Peaceful Heart Vital Body
|Posted on August 28, 2018 at 12:20 AM|
They say, "two years". Apparently it takes two years to really grieve.
When things change, when someone dies, when we are confronted and moved by endings in our lives, we may not grieve. We may avoid grieving and just "get on with it". We may not stop. Or we may stop. And grieve. And take time.
And if we do take time, we realize that there is no real "closure". There is no real end to our grief. "Two years" is arbitrary, a random guess. The grief continues. It does not stop and may not even quieten down to a simmer. It lives within us. It lives with us. An animal within our cells, within the blood stream, in the muscles, deep in the bones, opening, closing, breathing, yawning, sometimes sleeping, sometimes screaming.
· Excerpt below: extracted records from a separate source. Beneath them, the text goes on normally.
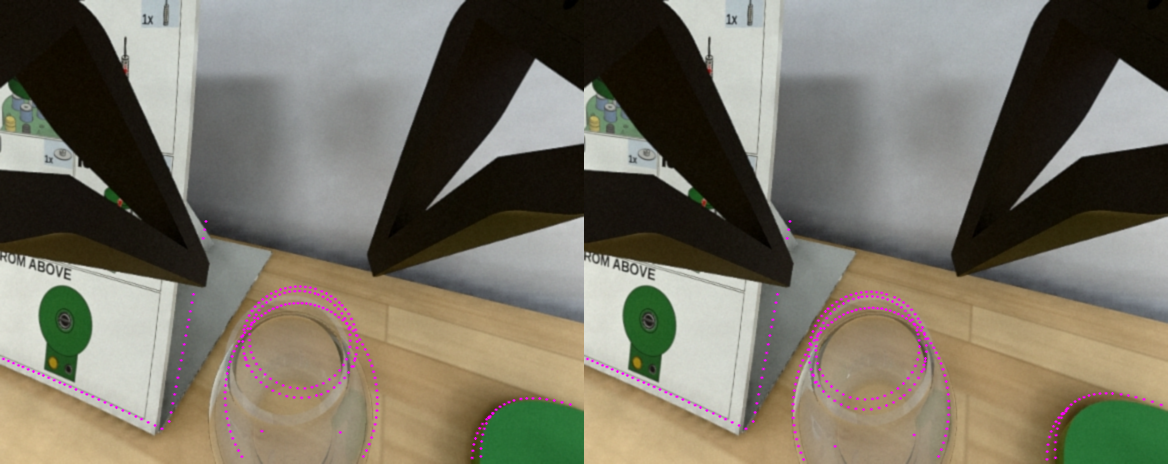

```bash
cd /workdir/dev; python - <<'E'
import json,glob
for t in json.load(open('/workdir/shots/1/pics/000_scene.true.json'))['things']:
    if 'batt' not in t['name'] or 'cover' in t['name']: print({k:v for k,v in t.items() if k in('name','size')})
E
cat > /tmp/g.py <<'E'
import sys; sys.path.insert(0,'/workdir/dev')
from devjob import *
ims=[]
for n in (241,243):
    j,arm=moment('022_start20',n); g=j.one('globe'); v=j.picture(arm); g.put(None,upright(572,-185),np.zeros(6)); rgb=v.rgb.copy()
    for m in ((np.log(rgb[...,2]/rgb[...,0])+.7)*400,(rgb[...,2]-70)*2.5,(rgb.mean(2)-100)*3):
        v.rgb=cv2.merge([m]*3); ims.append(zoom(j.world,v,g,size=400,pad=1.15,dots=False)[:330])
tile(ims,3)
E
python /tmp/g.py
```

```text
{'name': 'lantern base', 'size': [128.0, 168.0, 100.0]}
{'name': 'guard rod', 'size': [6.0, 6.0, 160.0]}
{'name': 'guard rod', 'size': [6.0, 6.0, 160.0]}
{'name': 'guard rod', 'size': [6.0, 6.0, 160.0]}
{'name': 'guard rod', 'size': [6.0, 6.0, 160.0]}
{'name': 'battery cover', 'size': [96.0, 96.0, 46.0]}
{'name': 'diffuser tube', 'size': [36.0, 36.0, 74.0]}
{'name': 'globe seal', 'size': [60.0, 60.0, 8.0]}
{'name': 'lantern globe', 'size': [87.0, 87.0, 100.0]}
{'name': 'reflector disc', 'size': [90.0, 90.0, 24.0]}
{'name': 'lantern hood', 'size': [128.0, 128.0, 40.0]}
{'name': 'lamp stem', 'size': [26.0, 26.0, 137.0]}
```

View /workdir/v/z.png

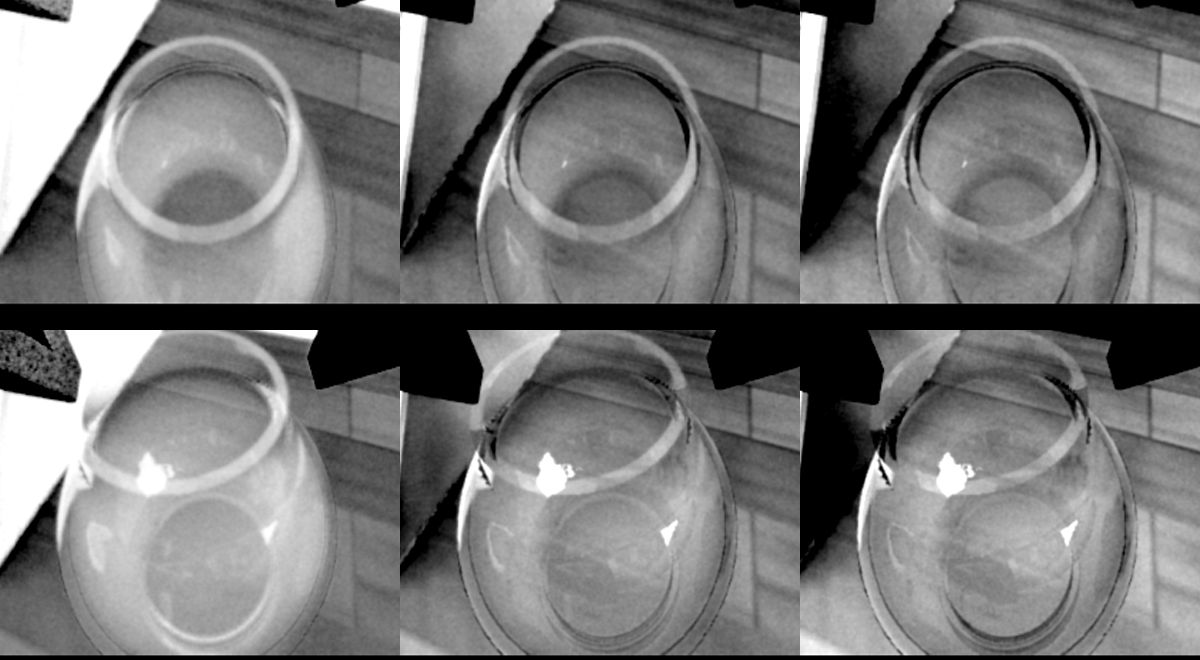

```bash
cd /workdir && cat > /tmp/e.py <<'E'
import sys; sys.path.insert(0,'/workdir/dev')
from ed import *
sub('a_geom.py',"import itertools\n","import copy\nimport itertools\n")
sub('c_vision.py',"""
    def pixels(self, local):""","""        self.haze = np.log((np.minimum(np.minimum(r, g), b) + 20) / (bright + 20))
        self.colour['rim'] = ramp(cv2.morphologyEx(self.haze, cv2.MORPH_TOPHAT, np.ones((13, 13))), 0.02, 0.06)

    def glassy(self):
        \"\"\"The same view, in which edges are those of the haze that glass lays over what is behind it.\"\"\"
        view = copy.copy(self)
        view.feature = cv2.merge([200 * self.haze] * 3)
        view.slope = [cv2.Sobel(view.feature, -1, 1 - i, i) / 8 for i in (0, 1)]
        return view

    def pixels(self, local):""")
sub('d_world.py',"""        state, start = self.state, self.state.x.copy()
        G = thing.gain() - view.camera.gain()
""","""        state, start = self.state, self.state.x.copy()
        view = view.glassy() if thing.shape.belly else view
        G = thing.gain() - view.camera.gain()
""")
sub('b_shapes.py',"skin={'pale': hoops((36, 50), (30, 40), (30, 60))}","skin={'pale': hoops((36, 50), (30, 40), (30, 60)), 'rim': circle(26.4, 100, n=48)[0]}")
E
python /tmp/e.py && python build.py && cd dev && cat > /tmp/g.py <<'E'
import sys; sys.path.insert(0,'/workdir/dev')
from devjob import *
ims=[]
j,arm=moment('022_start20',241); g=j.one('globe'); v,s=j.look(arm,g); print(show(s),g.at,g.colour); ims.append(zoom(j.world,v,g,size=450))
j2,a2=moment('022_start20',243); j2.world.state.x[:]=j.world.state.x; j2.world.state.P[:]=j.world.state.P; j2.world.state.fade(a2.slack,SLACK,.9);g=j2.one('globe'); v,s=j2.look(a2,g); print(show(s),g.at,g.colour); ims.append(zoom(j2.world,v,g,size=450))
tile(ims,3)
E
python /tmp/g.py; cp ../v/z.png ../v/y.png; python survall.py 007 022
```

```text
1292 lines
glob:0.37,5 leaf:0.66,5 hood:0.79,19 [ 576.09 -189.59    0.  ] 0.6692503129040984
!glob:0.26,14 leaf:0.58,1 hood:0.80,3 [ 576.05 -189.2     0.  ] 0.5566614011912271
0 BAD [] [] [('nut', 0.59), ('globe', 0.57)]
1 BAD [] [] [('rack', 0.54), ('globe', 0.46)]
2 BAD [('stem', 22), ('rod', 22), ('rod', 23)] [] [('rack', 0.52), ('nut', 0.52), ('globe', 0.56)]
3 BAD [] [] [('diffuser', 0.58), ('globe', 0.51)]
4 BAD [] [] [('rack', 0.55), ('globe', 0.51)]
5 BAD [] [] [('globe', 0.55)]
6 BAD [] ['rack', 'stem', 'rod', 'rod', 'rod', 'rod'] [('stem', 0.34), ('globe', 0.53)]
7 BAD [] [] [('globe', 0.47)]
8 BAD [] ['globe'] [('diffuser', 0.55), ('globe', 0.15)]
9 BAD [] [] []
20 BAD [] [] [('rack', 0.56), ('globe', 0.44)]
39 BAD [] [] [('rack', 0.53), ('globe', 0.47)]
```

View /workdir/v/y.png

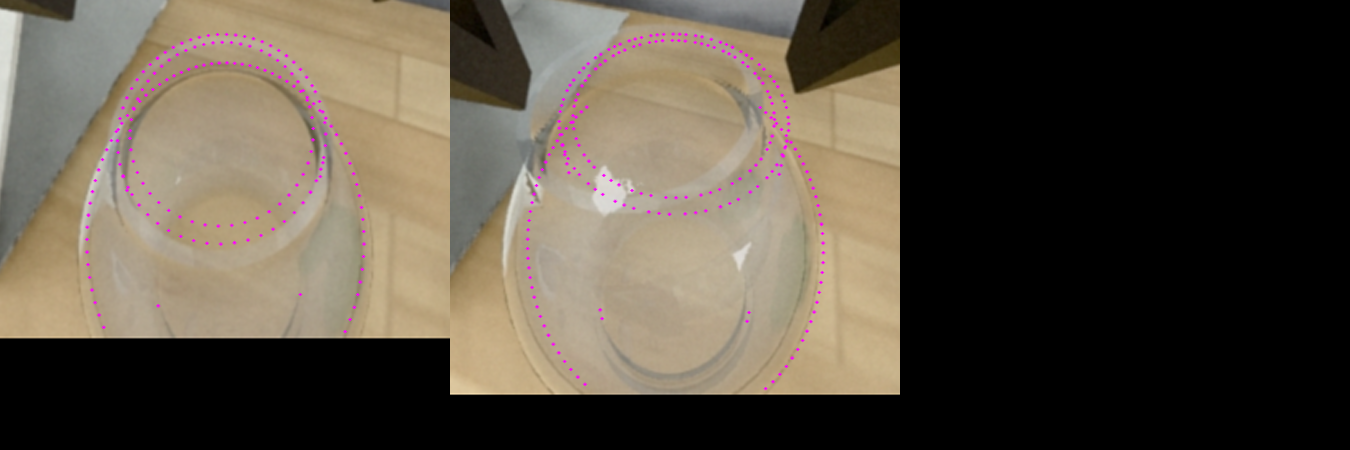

And this is the hardest part.
If we have never loved ourselves before, we need to love ourselves in grief.
And it is so hard not to be consumed with the richness of the past. How to reconcile that with the present and future which at times seem so empty? How hard must we work to recreate something of what we have lost?
If you never loved yourself before, love yourself in grief. If you have never trusted yourself, trust yourself now.
That small-eyed animal wraps itself up like a child, struggles and resists, feels with terrifying passion, knows no words and is never comfortable.
People around will forget. They will assume all is well. They were there when first it happened. They have moved on.
You will not move on, but with.
There is no work to be done. There is nothing to overcome. There is nothing to change. That is the hardest part.
Life, rich before, is even richer now. Thoughts are clearer, feelings are fiercer, understanding is deeper, the heart is more open.
Be still. The animal inside is keeping you alive.